One reason people quit exercise is they pick something that drains them further when they’re already running on empty. If you’re exhausted after work, a high-intensity interval class will feel like punishment. A 20-minute walk with a podcast won’t.

Research on burnout and physical activity found that exercising just once or twice a week for as little as four weeks reduced symptoms of burnout, including mental exhaustion, low mood, and lack of energy. Notably, this wasn’t limited to cardio. Yoga, Pilates, and resistance training were equally effective at reducing burnout symptoms. Higher-intensity exercise helped prevent burnout when done no more than twice a week, while lower-intensity activity also produced positive results.

The practical takeaway: you don’t have to run. You don’t have to lift heavy. You need to move in a way that doesn’t feel like one more obligation. If strength training feels good on a Saturday morning but impossible on a Tuesday night, that’s useful information. Build your schedule around your energy, not around some ideal routine you saw online.

Reframe What Counts as Exercise

The CDC recommends 150 minutes per week of moderate-intensity activity like brisk walking, or 75 minutes of vigorous activity like jogging, plus two days of strength training. Those numbers are real targets worth working toward. But “moderate intensity” is just activity that raises your heart rate and makes you breathe a little harder. That includes gardening, dancing in your kitchen, playing with your kids at the park, or biking to the store instead of driving.

If you’ve been sedentary, redefining exercise to include all intentional movement changes the mental math. You’re no longer failing to go to the gym.

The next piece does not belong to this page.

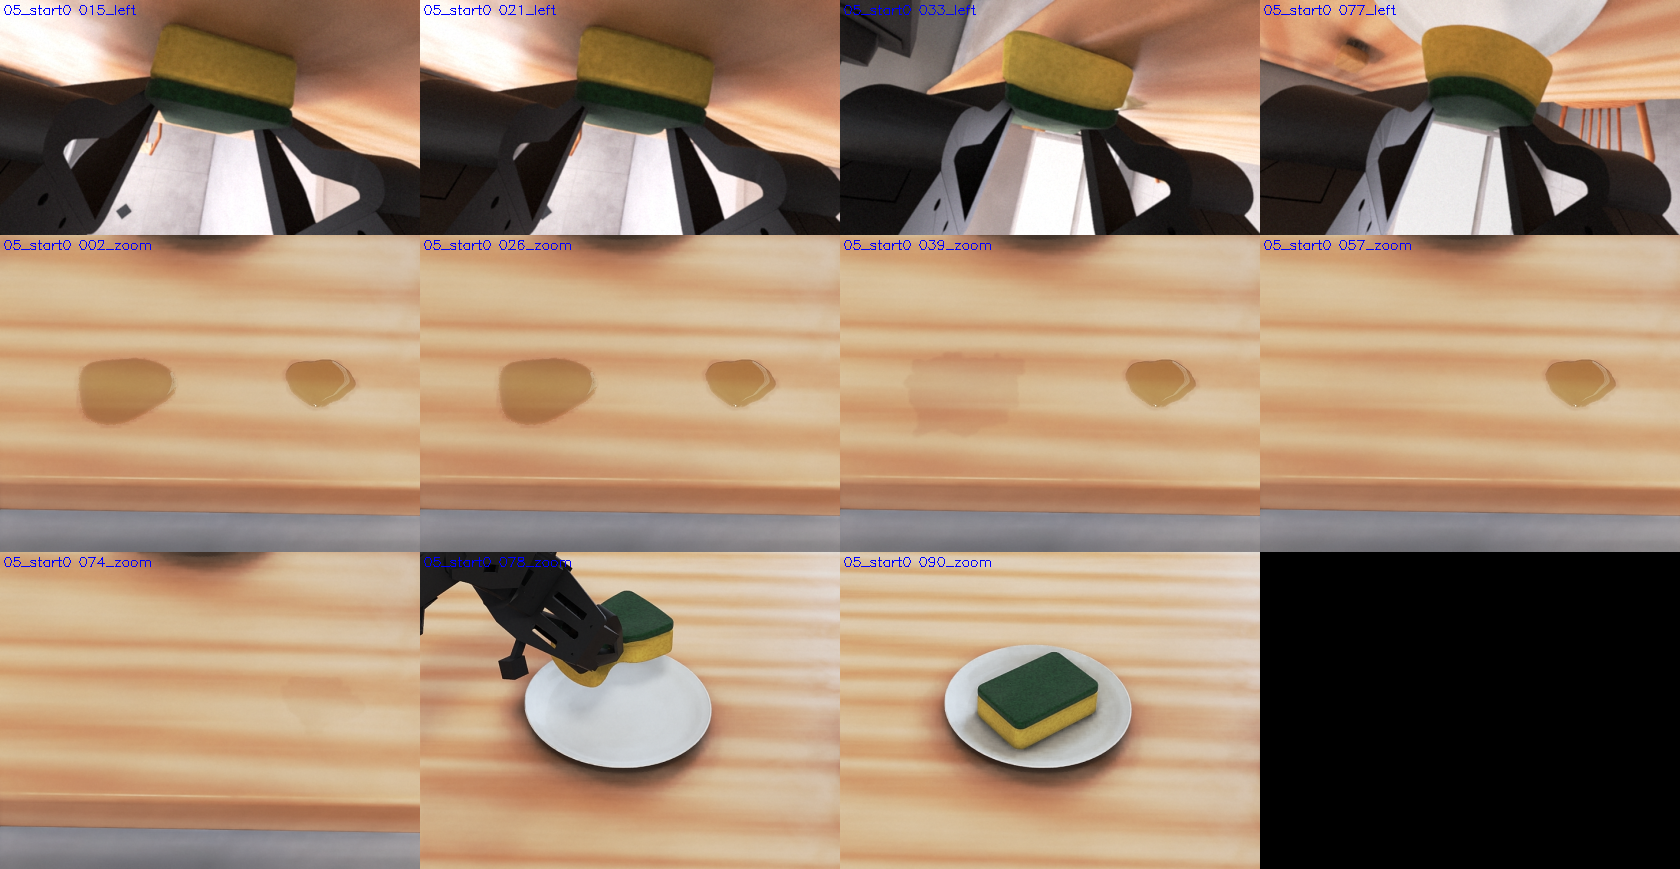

You’re choosing to take the stairs, park farther away, or walk during a phone call. These aren’t consolation prizes. At the lower end of the activity spectrum, even small amounts of movement deliver outsized mental health benefits. The relationship between activity and reduced depression follows a curve where the first 20 to 30 minutes matter more than the next 20 to 30.

Build the Identity, Not Just the Routine

People who exercise consistently tend to think of themselves as “someone who moves” rather than “someone who is trying to work out more.” This distinction matters because identity shapes behavior more durably than goals do. A goal has an endpoint. An identity is ongoing.

You build this identity through small, repeated proof. Every time you take a walk, you’re casting a vote for being an active person. Every time you choose the stairs, you reinforce the story. You don’t need to believe it fully at the start. You just need enough evidence to make it plausible, and then momentum does the rest.

The most sustainable approach combines several of these strategies at once: a specific plan for when and where you’ll move, an environment that makes starting easy, an activity level that matches your energy, and ideally someone who’s doing it with you. None of these require motivation. They require about 10 minutes of setup, and they work precisely on the days when motivation doesn’t show up.